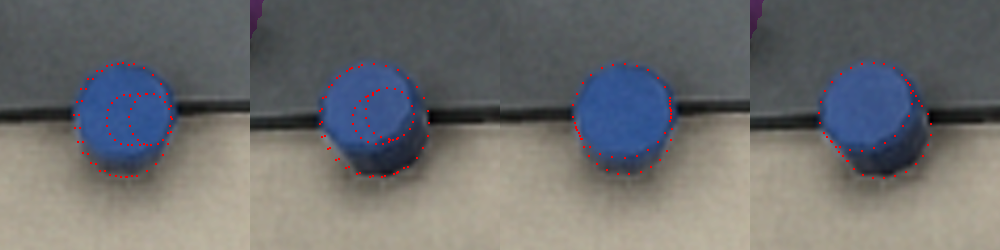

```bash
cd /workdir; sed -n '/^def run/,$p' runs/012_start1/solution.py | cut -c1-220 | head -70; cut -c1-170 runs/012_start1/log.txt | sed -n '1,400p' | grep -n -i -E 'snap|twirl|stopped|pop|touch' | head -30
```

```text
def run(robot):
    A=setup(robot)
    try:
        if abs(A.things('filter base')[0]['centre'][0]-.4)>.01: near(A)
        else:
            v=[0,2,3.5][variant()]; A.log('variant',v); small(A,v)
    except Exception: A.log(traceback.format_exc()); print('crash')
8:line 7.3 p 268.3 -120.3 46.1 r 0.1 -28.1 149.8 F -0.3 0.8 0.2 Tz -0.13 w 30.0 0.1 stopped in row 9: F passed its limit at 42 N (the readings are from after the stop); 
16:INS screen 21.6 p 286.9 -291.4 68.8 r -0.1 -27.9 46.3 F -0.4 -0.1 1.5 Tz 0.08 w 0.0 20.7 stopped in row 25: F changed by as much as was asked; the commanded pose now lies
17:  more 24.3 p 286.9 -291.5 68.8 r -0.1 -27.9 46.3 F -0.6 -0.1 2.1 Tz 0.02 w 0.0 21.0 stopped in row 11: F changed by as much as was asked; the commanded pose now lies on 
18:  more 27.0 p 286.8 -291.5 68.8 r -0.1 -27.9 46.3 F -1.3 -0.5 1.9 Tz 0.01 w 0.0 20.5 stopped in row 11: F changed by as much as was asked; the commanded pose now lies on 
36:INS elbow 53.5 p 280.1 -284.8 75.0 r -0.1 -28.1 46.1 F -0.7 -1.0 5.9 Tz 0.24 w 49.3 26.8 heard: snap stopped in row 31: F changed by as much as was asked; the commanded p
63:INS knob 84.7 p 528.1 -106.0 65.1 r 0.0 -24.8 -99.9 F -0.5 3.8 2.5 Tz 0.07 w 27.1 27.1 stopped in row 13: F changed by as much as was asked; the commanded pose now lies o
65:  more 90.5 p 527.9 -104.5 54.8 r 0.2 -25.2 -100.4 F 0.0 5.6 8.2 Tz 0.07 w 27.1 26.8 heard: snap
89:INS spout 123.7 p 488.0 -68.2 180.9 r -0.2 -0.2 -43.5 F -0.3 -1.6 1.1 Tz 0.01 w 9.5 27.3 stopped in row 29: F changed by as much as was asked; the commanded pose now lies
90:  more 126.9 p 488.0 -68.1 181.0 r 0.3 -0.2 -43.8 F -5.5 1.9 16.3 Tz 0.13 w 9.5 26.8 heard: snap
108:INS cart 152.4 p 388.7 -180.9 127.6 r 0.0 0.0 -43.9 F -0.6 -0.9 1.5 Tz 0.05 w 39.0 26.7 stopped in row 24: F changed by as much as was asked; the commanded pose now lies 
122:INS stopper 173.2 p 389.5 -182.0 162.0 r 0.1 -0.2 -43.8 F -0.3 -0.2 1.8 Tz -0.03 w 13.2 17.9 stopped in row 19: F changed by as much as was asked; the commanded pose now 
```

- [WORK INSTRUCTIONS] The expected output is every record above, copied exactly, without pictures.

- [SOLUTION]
```bash
cd /workdir; sed -n '/^def run/,$p' runs/012_start1/solution.py | cut -c1-220 | head -70; cut -c1-170 runs/012_start1/log.txt | sed -n '1,400p' | grep -n -i -E 'snap|twirl|stopped|pop|touch' | head -30
```

```text
def run(robot):
    A=setup(robot)
    try:
        if abs(A.things('filter base')[0]['centre'][0]-.4)>.01: near(A)
        else:
            v=[0,2,3.5][variant()]; A.log('variant',v); small(A,v)
    except Exception: A.log(traceback.format_exc()); print('crash')
8:line 7.3 p 268.3 -120.3 46.1 r 0.1 -28.1 149.8 F -0.3 0.8 0.2 Tz -0.13 w 30.0 0.1 stopped in row 9: F passed its limit at 42 N (the readings are from after the stop); 
16:INS screen 21.6 p 286.9 -291.4 68.8 r -0.1 -27.9 46.3 F -0.4 -0.1 1.5 Tz 0.08 w 0.0 20.7 stopped in row 25: F changed by as much as was asked; the commanded pose now lies
17:  more 24.3 p 286.9 -291.5 68.8 r -0.1 -27.9 46.3 F -0.6 -0.1 2.1 Tz 0.02 w 0.0 21.0 stopped in row 11: F changed by as much as was asked; the commanded pose now lies on 
18:  more 27.0 p 286.8 -291.5 68.8 r -0.1 -27.9 46.3 F -1.3 -0.5 1.9 Tz 0.01 w 0.0 20.5 stopped in row 11: F changed by as much as was asked; the commanded pose now lies on 
36:INS elbow 53.5 p 280.1 -284.8 75.0 r -0.1 -28.1 46.1 F -0.7 -1.0 5.9 Tz 0.24 w 49.3 26.8 heard: snap stopped in row 31: F changed by as much as was asked; the commanded p
63:INS knob 84.7 p 528.1 -106.0 65.1 r 0.0 -24.8 -99.9 F -0.5 3.8 2.5 Tz 0.07 w 27.1 27.1 stopped in row 13: F changed by as much as was asked; the commanded pose now lies o
65:  more 90.5 p 527.9 -104.5 54.8 r 0.2 -25.2 -100.4 F 0.0 5.6 8.2 Tz 0.07 w 27.1 26.8 heard: snap
89:INS spout 123.7 p 488.0 -68.2 180.9 r -0.2 -0.2 -43.5 F -0.3 -1.6 1.1 Tz 0.01 w 9.5 27.3 stopped in row 29: F changed by as much as was asked; the commanded pose now lies
90:  more 126.9 p 488.0 -68.1 181.0 r 0.3 -0.2 -43.8 F -5.5 1.9 16.3 Tz 0.13 w 9.5 26.8 heard: snap
108:INS cart 152.4 p 388.7 -180.9 127.6 r 0.0 0.0 -43.9 F -0.6 -0.9 1.5 Tz 0.05 w 39.0 26.7 stopped in row 24: F changed by as much as was asked; the commanded pose now lies 
122:INS stopper 173.2 p 389.5 -182.0 162.0 r 0.1 -0.2 -43.8 F -0.3 -0.2 1.8 Tz -0.03 w 13.2 17.9 stopped in row 19: F changed by as much as was asked; the commanded pose now 
```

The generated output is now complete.